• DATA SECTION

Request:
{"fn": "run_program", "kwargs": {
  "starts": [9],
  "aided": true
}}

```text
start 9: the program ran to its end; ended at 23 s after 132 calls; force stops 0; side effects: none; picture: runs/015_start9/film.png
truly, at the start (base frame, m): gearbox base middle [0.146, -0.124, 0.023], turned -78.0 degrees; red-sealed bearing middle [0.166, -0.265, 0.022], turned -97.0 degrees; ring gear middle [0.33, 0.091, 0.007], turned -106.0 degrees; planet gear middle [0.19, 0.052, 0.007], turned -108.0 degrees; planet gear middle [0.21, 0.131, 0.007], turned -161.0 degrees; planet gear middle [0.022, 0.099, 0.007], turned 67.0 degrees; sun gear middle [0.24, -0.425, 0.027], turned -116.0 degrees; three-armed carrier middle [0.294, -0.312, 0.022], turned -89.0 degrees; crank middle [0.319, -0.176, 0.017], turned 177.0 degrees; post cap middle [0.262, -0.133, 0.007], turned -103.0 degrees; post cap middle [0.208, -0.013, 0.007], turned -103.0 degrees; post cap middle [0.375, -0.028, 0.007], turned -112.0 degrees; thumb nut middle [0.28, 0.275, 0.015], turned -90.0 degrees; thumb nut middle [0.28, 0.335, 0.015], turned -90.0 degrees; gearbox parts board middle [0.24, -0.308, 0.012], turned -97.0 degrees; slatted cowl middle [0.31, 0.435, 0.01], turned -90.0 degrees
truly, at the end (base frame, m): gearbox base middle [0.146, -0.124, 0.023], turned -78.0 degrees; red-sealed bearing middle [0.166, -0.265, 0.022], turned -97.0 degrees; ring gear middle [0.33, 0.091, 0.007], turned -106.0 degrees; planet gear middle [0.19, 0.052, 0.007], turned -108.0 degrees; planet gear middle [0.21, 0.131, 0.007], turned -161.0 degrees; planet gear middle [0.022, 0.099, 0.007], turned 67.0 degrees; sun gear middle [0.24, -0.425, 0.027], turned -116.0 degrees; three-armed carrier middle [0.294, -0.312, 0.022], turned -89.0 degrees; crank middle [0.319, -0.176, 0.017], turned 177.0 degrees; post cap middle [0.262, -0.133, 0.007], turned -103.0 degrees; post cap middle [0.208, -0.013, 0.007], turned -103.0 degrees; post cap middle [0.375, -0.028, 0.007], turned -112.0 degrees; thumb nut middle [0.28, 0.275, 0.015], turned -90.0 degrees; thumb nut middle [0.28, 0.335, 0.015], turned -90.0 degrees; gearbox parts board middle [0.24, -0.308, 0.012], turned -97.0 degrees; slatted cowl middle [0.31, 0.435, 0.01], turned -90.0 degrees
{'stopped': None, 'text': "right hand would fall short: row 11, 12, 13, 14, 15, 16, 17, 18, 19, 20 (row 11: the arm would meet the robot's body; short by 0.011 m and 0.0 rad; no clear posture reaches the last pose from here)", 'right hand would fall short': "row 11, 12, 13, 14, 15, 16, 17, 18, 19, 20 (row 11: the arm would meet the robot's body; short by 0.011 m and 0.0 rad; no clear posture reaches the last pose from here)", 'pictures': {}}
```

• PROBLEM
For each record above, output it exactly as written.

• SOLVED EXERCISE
Request:
{"fn": "run_program", "kwargs": {
  "starts": [9],
  "aided": true
}}

```text
start 9: the program ran to its end; ended at 23 s after 132 calls; force stops 0; side effects: none; picture: runs/015_start9/film.png
truly, at the start (base frame, m): gearbox base middle [0.146, -0.124, 0.023], turned -78.0 degrees; red-sealed bearing middle [0.166, -0.265, 0.022], turned -97.0 degrees; ring gear middle [0.33, 0.091, 0.007], turned -106.0 degrees; planet gear middle [0.19, 0.052, 0.007], turned -108.0 degrees; planet gear middle [0.21, 0.131, 0.007], turned -161.0 degrees; planet gear middle [0.022, 0.099, 0.007], turned 67.0 degrees; sun gear middle [0.24, -0.425, 0.027], turned -116.0 degrees; three-armed carrier middle [0.294, -0.312, 0.022], turned -89.0 degrees; crank middle [0.319, -0.176, 0.017], turned 177.0 degrees; post cap middle [0.262, -0.133, 0.007], turned -103.0 degrees; post cap middle [0.208, -0.013, 0.007], turned -103.0 degrees; post cap middle [0.375, -0.028, 0.007], turned -112.0 degrees; thumb nut middle [0.28, 0.275, 0.015], turned -90.0 degrees; thumb nut middle [0.28, 0.335, 0.015], turned -90.0 degrees; gearbox parts board middle [0.24, -0.308, 0.012], turned -97.0 degrees; slatted cowl middle [0.31, 0.435, 0.01], turned -90.0 degrees
truly, at the end (base frame, m): gearbox base middle [0.146, -0.124, 0.023], turned -78.0 degrees; red-sealed bearing middle [0.166, -0.265, 0.022], turned -97.0 degrees; ring gear middle [0.33, 0.091, 0.007], turned -106.0 degrees; planet gear middle [0.19, 0.052, 0.007], turned -108.0 degrees; planet gear middle [0.21, 0.131, 0.007], turned -161.0 degrees; planet gear middle [0.022, 0.099, 0.007], turned 67.0 degrees; sun gear middle [0.24, -0.425, 0.027], turned -116.0 degrees; three-armed carrier middle [0.294, -0.312, 0.022], turned -89.0 degrees; crank middle [0.319, -0.176, 0.017], turned 177.0 degrees; post cap middle [0.262, -0.133, 0.007], turned -103.0 degrees; post cap middle [0.208, -0.013, 0.007], turned -103.0 degrees; post cap middle [0.375, -0.028, 0.007], turned -112.0 degrees; thumb nut middle [0.28, 0.275, 0.015], turned -90.0 degrees; thumb nut middle [0.28, 0.335, 0.015], turned -90.0 degrees; gearbox parts board middle [0.24, -0.308, 0.012], turned -97.0 degrees; slatted cowl middle [0.31, 0.435, 0.01], turned -90.0 degrees
{'stopped': None, 'text': "right hand would fall short: row 11, 12, 13, 14, 15, 16, 17, 18, 19, 20 (row 11: the arm would meet the robot's body; short by 0.011 m and 0.0 rad; no clear posture reaches the last pose from here)", 'right hand would fall short': "row 11, 12, 13, 14, 15, 16, 17, 18, 19, 20 (row 11: the arm would meet the robot's body; short by 0.011 m and 0.0 rad; no clear posture reaches the last pose from here)", 'pictures': {}}
```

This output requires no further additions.